Proposal
The Central Bank of Ireland (Central Bank) has
issued a consultation paper, CP162, seeking market feedback on a number of
proposed enhancements to their AIF Rulebook including, in a fund
finance context, the proposed removal of the historical regulatory
prohibition which prevents Alternative Investment Funds
(AIFs) from acting as a guarantor on behalf of
third parties.
The term 'guarantor' is not defined but, in practical
terms, historically this was generally understood to mean that
Irish authorised AIFs can guarantee, secure and/or be responsible
for the obligations of themselves and their wholly owned
subsidiaries but they cannot guarantee, give security for and/or be
responsible for any other party.
In its fiftieth edition of its AIFMD Q&A, published March 2025
(available here) the Central Bank helpfully
relaxed the scope of this restriction as it applies to Qualifying
Investor Alternative Investment Funds (QIAIFs),
subject to satisfaction of certain conditions.1
Following further constructive engagement with industry, which
Walkers has been centrally involved in, the Central Bank is now
proposing a complete removal of this restriction for QIAIFs.

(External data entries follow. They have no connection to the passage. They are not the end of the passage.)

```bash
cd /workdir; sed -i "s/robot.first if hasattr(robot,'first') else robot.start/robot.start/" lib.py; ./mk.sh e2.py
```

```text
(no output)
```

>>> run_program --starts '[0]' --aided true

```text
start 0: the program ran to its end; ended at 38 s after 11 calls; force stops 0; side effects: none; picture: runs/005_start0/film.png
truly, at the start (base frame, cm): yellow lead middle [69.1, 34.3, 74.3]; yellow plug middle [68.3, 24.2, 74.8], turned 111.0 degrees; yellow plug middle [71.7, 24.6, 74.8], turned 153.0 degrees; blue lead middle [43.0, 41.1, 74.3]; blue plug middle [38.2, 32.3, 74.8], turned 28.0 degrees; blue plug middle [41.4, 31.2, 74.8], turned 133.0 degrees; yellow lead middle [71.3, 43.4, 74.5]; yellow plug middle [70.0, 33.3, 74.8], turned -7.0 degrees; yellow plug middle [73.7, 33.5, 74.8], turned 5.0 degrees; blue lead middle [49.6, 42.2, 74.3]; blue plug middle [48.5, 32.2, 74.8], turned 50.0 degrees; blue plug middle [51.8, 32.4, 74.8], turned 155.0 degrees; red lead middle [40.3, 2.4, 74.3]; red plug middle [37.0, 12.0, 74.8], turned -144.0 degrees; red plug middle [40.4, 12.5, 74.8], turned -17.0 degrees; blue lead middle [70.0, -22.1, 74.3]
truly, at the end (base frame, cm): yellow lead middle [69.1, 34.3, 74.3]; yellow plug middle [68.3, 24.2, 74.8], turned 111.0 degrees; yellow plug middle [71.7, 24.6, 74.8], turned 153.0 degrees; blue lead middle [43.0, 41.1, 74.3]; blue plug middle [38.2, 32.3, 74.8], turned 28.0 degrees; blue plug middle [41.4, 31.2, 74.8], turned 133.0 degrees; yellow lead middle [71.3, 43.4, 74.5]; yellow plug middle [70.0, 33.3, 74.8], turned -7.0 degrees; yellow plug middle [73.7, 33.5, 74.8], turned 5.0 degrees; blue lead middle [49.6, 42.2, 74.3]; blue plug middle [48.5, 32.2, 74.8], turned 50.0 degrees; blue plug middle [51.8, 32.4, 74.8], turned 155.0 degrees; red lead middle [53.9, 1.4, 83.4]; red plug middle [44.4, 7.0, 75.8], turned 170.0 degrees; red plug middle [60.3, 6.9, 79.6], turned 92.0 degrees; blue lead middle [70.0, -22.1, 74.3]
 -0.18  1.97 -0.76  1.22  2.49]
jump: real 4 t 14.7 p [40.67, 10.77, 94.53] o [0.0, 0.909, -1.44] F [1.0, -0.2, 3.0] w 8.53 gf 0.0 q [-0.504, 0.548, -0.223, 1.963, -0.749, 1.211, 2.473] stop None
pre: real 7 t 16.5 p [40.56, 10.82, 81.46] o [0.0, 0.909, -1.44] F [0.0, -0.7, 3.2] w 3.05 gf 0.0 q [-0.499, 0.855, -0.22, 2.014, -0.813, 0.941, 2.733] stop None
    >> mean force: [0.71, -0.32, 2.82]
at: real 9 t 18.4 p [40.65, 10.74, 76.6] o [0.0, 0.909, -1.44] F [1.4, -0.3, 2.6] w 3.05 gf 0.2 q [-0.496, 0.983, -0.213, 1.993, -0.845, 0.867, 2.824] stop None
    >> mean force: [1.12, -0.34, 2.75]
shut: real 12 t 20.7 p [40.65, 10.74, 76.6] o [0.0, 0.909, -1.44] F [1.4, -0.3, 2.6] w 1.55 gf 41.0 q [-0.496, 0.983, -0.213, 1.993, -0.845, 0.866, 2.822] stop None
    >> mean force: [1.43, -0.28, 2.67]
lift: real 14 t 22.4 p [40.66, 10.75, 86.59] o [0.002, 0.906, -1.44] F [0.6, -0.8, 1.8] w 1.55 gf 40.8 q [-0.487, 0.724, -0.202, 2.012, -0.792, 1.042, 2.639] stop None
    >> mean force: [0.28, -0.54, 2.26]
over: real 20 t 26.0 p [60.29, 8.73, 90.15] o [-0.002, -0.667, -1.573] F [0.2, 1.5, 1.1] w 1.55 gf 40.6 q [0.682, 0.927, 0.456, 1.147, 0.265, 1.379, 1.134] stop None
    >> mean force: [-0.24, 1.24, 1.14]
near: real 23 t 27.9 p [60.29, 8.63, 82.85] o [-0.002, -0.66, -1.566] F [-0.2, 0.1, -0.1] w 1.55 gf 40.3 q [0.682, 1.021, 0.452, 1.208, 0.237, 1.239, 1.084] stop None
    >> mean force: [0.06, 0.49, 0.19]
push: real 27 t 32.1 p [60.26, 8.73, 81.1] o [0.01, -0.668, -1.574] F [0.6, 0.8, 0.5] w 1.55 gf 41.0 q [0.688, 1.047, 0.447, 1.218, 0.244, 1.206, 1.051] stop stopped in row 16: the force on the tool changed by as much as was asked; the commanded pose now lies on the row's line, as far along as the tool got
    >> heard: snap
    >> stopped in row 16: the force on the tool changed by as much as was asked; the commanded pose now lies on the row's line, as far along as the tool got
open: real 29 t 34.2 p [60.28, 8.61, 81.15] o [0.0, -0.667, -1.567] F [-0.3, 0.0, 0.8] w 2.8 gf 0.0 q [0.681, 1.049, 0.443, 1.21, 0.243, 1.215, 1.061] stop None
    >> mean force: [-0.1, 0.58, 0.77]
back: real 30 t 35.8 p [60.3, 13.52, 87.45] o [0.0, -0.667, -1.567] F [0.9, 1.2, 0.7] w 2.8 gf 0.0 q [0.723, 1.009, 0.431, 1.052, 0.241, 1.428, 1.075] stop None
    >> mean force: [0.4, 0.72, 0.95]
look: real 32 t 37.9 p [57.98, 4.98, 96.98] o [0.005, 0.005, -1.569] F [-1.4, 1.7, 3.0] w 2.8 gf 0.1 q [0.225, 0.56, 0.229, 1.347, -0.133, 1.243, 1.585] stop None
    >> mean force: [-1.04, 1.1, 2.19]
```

This
would include all ICAVs and Investment Limited Partnerships which
are authorised as QIAIFs. The restriction does not apply to
European Long-Term Investment Funds (ELTIFs) and
it is very welcome to now see the Central Bank advocating for
alignment between the two regimes.
Timeline
The consultation period will run for eight-weeks and it is anticipated that the removal of the prohibition will be effective before the year-end.
Commentary
While the existing prohibition was unhelpful for master / feeder
structures, it was possible to deal with the restriction by
implementing a cascading pledge.
The proposed removal of the restriction is a welcome development
in a fund finance context for transactions involving Irish
entities. This change will simplify deals and allow QIAIFs to
provide direct guarantees and security for certain other obligors
instead of requiring a more cumbersome and costly cascading pledge
arrangement. While there will no longer be any Irish regulatory
driver for a cascading pledge, it will still be possible to
implement a cascade for other purposes e.g. ERISA or other
commercial reasons.
The proposed removal of the prohibition brings the QIAIF regime
broadly in line with other key funds jurisdictions and with the
current position for Irish AIFs established as ELTIFs which also
does not explicitly prohibit the granting of third-party
guarantees.
This development can be expected to ultimately benefit investors
and market participants by reducing deal complexity and costs of
permitted financings while also strengthening Ireland's
position as a recognised centre of excellence for the private funds
industry.
Footnote
1. Please see our article "Fund Finance: Central Bank of Ireland relaxes regulatory prohibition on provision of third-party guarantees by QIAIFs", available here for a more focussed discussion on the relaxation of this prohibition.